What do you call a nice guy who kicks ass? Why, David, of course

A study by something called Siteopia.com suggests that my wife hit the jackpot the day I was born. Because if you want a great husband, the go-to name is David.

“It seems certain names tend to crop up more than others when thinking about the qualities of a good husband or wife,” a Siteopia spokesperson told the U.K. newspaper The Telegraph. ”Every time we hear mention of a name we naturally associate particular values or impressions based on our past experiences.”

On the female side, Sophie and Louise hover just below No. 1 Katie. For males, David and Andrew kick serious hiney. Photos of Katie Holmes and David Beckham illustrate the top prizes, but no indication is given of what those qualities might be other than chipmunk cheeks and chiseled pecs.

There is, however, a link to each of the Top Ten names for each gender. Clicking on David takes you to Babynamer.com, where you learn that the name derives from “a Hebrew expression meaning ‘beloved.’ Some believe David originated as a nursery word meaning ‘darling.’ Others think it means ‘hero.’ The story of King David, as recounted in Jewish scripture, supports the second theory.”

To a lot of us, David was a sweet little shepherd boy, a la Linus in “A Charlie Brown Christmas,” a cherub who slayed the slovenly Philistine with naught but a slingshot. Never mind that, in the hands of a well-trained warrior, the slingshot in question fired a projectile that could pierce armor and be aimed with 21st-century laser-guided precision. Charles M. Schultz surely knew what he was doing when Linus, who blasts a soda can from the top of a fence with a snowball using his security blanket as a sling, is cast as a shepherd in the gang’s Christmas play.

Here’s what Dr. Joel M. Hoffman says in his book, And God Said: How Translations Conceal the Bible’s Original Meaning: “Shepherds were mighty. They were regal. They were powerful. Crushing a shepherd was a sign of great strength. The job of a shepherd was to provide sustenance, care and defense.”

And, shepherds “were romantic.”

So romantic, in fact, that David the rock-flinging shepherd would grow up to be David the watching-the-hot-woman-next-door-bathe-and-deciding-he-had-to-make-whoopee-with-her king of Israel. So we’re definitely talking alpha male. But while I’m sure plenty of women like the idea of a man who would kill for them, murdering their husbands to make it acceptable to date them probably is a tad too alpha for most.

David the king was also a poet and a musician, making him a rock star of the second millennium B.C.E. What woman born since 1940 has not dreamed of waking up next to a rock star?

And yet, I have the impression that David is not the name of the typical romantic hero. It’s the Danes, Derricks and Dirks who flash their abs to win over the women. David? He’s the sweet guy who whips up a tureen of homemade chicken soup when the heroine has the flu, but ends up being left out in the cold. Ditto any character named Andrew. Hell, even I have a hard time accepting Andrew as a hero’s name, mostly due to that doe-eyed Andrew McCarthy, who played wimpy losers in almost every romantic movie made during the 1980s.

But David’s not badass enough to walk away with the lady?

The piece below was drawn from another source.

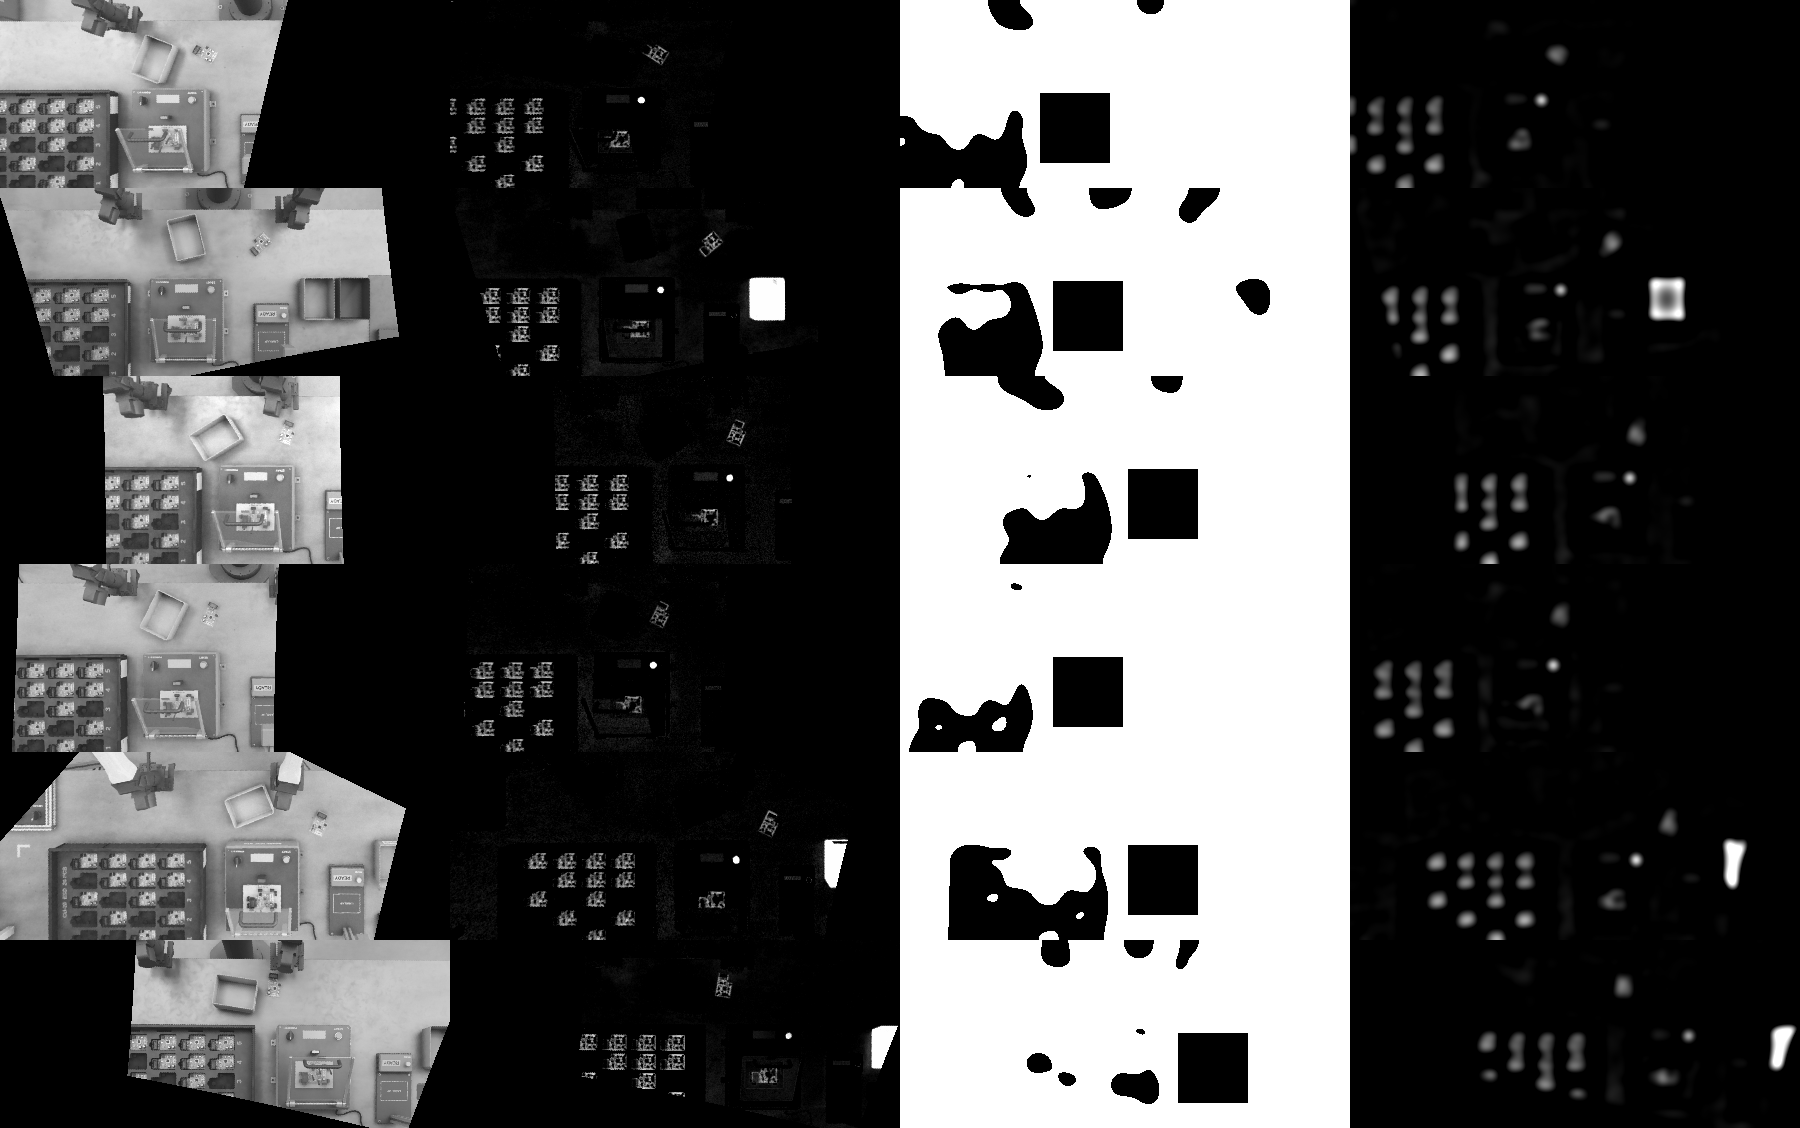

David is, in fact, the ultimate mushy/badass first name. What other name is associated with a guy who’ll slay giants during the day, then make you chicken soup—or strum you a lullaby—when you’re flat on your back?

Of course, you really shouldn’t be picking a guy because of his name. The study’s spokesperson agrees: “While men like David and Andrew seem to be top of the pile, they’ve still got to uphold that reputation day to day.”

If you end up with more of a David Thome than a David Beckham, that might not be such a bad thing. I totally forgive you if the latter is more likely to appear in your fantasies, but not having been blessed with that guy’s physical attributes, the former does his damnedest to uphold the name of all Davids everywhere.

I think I’ll keep my name, no matter how people interpret it. I mean, it’s better than, say, Dick, right? Then again, I suppose that would depend on the guy—and the woman—involved.